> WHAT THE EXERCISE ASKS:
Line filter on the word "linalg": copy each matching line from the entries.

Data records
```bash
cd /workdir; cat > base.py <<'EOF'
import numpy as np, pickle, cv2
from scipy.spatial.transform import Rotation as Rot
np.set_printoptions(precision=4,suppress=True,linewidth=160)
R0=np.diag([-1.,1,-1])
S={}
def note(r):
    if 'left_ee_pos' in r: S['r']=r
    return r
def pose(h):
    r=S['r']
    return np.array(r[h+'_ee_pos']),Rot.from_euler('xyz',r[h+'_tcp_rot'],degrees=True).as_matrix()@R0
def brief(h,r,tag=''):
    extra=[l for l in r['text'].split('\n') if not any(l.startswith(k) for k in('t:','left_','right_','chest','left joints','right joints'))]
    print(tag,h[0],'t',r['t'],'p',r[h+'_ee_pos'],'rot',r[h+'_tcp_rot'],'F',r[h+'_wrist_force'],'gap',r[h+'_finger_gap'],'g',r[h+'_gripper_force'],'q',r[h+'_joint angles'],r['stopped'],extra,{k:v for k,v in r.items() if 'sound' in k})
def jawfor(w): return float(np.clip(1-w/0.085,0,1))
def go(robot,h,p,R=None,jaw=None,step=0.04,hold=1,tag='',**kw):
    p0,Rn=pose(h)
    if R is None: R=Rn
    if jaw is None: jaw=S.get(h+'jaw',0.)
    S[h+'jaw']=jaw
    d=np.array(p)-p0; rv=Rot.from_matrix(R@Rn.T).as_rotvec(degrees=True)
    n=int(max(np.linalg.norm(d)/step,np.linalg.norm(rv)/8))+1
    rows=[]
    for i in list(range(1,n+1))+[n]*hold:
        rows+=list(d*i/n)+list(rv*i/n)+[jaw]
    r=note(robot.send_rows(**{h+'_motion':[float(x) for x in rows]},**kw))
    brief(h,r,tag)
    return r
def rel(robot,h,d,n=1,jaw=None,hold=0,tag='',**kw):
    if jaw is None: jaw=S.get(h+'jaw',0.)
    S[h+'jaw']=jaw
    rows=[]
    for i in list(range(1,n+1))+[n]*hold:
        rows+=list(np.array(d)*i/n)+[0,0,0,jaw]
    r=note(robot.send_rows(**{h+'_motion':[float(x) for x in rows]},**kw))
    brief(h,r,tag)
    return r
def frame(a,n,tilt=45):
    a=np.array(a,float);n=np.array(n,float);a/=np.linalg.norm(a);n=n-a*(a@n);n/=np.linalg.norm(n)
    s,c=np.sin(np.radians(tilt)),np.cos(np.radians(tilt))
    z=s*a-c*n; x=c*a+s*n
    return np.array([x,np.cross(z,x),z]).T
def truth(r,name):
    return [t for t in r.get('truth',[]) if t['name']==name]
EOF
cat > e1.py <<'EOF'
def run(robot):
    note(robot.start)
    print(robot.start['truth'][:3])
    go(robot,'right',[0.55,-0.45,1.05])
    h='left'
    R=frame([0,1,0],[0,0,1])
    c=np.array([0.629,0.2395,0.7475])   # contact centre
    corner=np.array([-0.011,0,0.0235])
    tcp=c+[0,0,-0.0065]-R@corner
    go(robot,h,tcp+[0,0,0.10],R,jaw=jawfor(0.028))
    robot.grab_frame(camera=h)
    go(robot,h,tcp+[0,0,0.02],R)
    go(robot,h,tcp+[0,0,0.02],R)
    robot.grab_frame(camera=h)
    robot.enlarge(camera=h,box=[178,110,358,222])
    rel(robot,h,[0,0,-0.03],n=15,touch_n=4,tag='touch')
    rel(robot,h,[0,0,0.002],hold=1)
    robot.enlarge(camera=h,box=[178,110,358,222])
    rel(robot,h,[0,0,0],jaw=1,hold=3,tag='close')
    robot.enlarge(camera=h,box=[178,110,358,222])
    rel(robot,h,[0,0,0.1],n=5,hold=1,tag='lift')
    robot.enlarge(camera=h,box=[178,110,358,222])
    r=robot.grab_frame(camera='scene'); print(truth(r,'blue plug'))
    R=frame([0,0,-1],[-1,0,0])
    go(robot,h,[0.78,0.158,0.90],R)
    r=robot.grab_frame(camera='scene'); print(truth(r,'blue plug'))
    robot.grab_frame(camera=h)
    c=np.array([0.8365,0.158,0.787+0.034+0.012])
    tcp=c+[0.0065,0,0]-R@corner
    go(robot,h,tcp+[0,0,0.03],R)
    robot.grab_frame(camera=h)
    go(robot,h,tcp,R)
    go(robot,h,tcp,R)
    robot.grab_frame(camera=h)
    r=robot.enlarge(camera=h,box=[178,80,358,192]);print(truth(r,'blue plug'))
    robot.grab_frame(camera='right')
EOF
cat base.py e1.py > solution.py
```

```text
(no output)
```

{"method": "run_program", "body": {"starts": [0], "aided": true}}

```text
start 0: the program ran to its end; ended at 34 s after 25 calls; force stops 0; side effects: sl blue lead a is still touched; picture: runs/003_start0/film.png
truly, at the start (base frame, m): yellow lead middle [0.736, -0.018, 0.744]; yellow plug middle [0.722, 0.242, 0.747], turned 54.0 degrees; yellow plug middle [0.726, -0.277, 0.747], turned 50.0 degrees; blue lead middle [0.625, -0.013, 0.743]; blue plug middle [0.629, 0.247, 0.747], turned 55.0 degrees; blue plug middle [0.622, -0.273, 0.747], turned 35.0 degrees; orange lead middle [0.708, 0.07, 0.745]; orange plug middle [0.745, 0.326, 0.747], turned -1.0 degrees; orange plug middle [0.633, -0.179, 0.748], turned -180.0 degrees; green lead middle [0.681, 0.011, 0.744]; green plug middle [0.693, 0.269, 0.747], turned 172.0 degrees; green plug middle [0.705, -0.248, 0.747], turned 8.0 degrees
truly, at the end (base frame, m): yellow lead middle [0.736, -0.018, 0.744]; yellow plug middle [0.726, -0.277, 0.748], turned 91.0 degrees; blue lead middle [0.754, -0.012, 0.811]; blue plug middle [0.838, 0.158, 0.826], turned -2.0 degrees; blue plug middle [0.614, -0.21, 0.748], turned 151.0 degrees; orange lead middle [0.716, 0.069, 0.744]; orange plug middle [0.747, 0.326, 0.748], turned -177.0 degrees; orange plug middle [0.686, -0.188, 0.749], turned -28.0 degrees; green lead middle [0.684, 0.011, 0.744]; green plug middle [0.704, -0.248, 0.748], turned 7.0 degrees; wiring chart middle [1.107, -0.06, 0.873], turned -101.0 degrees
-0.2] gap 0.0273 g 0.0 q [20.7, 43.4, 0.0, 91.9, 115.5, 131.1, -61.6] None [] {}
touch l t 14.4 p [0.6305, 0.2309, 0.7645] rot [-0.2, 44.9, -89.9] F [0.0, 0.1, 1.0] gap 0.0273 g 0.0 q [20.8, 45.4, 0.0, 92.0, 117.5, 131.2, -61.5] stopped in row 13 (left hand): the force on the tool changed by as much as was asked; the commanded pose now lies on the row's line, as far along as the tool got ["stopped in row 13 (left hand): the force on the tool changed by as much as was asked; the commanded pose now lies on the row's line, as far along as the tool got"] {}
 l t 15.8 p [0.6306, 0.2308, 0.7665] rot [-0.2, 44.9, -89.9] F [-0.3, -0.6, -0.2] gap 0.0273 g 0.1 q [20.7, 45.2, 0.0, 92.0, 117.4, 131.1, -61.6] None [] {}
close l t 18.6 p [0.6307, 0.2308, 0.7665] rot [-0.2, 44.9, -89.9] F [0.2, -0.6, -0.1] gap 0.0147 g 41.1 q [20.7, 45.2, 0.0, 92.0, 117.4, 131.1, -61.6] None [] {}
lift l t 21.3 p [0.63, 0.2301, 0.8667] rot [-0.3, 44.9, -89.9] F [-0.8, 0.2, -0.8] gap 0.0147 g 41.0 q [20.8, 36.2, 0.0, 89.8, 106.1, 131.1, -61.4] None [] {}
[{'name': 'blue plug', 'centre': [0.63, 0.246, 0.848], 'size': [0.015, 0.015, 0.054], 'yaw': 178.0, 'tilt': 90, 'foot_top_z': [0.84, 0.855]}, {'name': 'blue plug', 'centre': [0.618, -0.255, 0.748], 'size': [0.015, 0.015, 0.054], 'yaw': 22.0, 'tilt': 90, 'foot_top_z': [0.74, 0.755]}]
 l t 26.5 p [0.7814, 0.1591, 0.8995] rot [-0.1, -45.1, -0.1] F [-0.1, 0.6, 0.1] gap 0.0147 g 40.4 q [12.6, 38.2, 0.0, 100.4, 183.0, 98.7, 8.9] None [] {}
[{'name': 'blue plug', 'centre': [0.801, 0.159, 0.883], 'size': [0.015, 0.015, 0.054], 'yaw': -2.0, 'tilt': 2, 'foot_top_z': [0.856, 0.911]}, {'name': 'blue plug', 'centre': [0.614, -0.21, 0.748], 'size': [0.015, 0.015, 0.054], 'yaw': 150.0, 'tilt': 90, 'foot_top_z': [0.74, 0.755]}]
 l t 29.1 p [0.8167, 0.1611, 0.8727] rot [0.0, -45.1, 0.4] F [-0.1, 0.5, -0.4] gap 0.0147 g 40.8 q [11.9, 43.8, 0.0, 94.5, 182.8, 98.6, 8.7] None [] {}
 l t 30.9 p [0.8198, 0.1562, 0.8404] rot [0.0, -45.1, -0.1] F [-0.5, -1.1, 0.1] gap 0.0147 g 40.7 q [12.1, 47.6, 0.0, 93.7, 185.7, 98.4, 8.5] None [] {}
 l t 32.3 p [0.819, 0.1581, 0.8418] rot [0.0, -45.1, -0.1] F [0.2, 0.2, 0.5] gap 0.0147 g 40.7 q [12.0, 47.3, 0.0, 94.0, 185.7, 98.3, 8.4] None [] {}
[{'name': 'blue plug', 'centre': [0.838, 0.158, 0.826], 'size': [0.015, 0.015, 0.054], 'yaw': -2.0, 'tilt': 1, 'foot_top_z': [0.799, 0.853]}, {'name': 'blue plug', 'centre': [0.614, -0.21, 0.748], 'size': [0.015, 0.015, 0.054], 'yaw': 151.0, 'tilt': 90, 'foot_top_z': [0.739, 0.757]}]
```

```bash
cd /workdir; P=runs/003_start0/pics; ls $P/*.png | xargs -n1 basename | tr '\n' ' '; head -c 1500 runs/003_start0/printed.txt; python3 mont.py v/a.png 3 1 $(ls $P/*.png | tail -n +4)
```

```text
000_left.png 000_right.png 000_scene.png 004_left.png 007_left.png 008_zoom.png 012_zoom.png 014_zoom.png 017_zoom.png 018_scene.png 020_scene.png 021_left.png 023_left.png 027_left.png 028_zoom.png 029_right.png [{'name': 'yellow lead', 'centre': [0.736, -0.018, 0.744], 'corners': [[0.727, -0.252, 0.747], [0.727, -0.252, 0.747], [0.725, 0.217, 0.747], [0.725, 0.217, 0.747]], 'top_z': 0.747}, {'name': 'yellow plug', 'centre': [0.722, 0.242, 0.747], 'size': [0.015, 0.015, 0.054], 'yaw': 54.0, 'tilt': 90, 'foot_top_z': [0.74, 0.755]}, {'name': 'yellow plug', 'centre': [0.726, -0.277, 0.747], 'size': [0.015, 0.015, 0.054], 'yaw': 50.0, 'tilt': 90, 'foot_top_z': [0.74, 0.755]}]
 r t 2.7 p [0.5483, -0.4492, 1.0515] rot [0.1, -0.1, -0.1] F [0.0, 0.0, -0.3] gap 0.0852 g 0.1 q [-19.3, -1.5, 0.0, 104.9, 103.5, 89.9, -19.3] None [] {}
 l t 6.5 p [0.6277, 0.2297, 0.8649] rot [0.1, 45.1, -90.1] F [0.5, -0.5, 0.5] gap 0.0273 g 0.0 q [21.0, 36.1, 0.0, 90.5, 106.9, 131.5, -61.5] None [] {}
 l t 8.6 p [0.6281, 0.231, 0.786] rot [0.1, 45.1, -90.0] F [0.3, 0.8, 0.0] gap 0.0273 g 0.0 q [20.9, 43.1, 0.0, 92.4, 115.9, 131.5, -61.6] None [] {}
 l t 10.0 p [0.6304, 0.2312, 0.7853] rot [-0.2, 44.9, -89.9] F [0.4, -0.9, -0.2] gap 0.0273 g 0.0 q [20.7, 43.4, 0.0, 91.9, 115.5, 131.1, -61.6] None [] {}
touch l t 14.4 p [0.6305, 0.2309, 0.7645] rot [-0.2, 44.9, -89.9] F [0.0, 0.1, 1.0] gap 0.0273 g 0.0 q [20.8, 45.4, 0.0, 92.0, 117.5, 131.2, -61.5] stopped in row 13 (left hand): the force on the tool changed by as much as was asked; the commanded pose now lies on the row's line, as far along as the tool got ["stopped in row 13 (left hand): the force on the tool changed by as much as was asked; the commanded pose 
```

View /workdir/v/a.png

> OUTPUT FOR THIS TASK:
    n=int(max(np.linalg.norm(d)/step,np.linalg.norm(rv)/8))+1
    a=np.array(a,float);n=np.array(n,float);a/=np.linalg.norm(a);n=n-a*(a@n);n/=np.linalg.norm(n)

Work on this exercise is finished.